Robert Anthony DiCicco, Towson, Md., for appellee.

Before RUSSELL and ERVIN, Circuit Judges, and SPENCER, United States District Judge for the Eastern District of Virginia, sitting by designation.

ERVIN, Circuit Judge:

Defendant Rucker Enterprises, Inc. ("Rucker") appeals from a judgment of the district court entered in favor of plaintiff Bituminous Construction, Inc. ("Bituminous") in this case involving claims for breach of contract. Because we find no error in the proceedings below, we affirm the judgment of the district court.

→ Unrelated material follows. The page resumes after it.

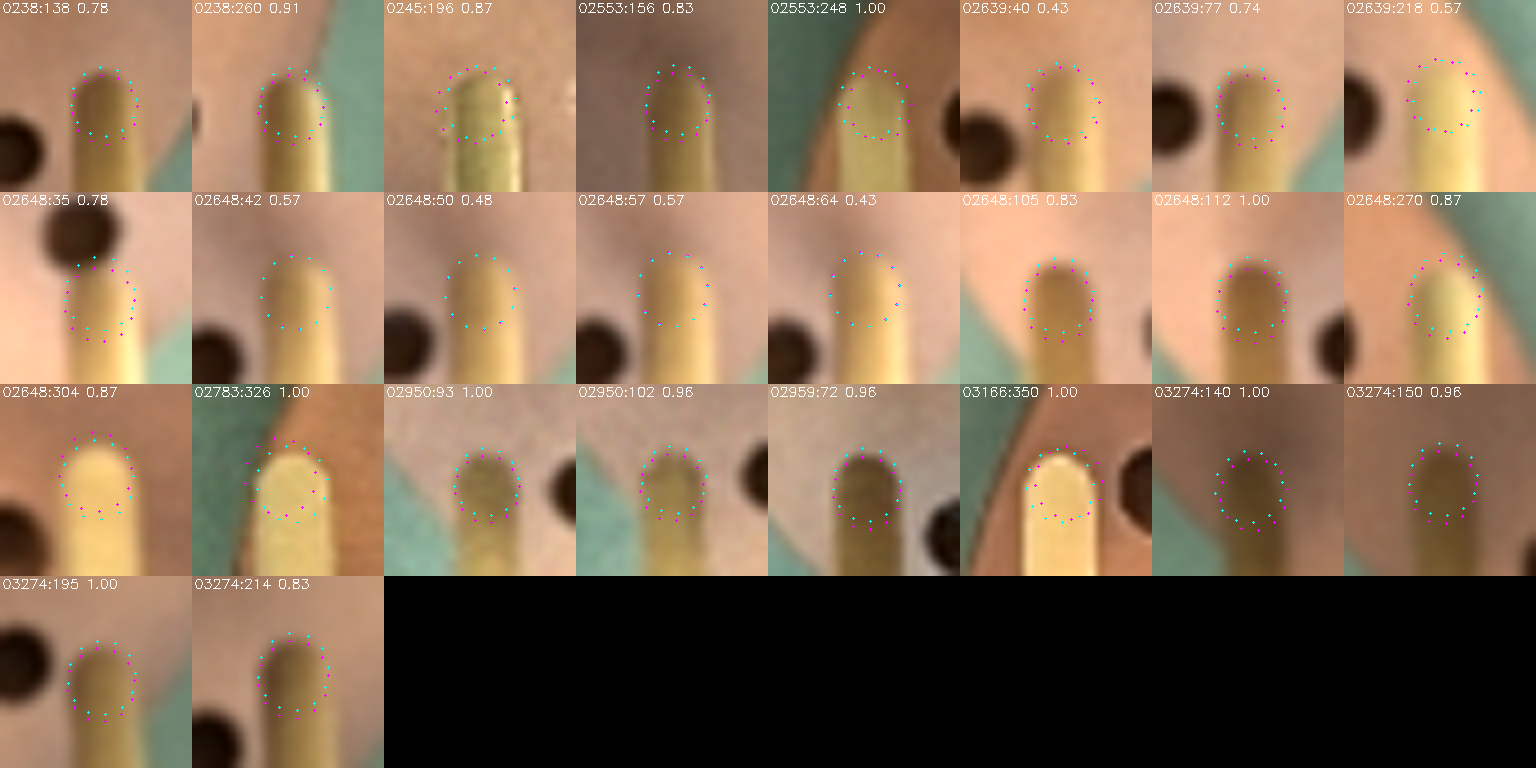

Rucker was the owner of certain property in Maryland on which parking lots had been constructed. Rucker contracted with Claude B. Shaffer, through one of Shaffer's companies, for Shaffer to resurface the parking lots.1 On or about November 11, 1982, Shaffer subcontracted with Bituminous for Bituminous to do most of the resurfacing work and provide the materials for the job. Bituminous sent a copy of its contract with Shaffer to Rucker on or about November 30, 1982.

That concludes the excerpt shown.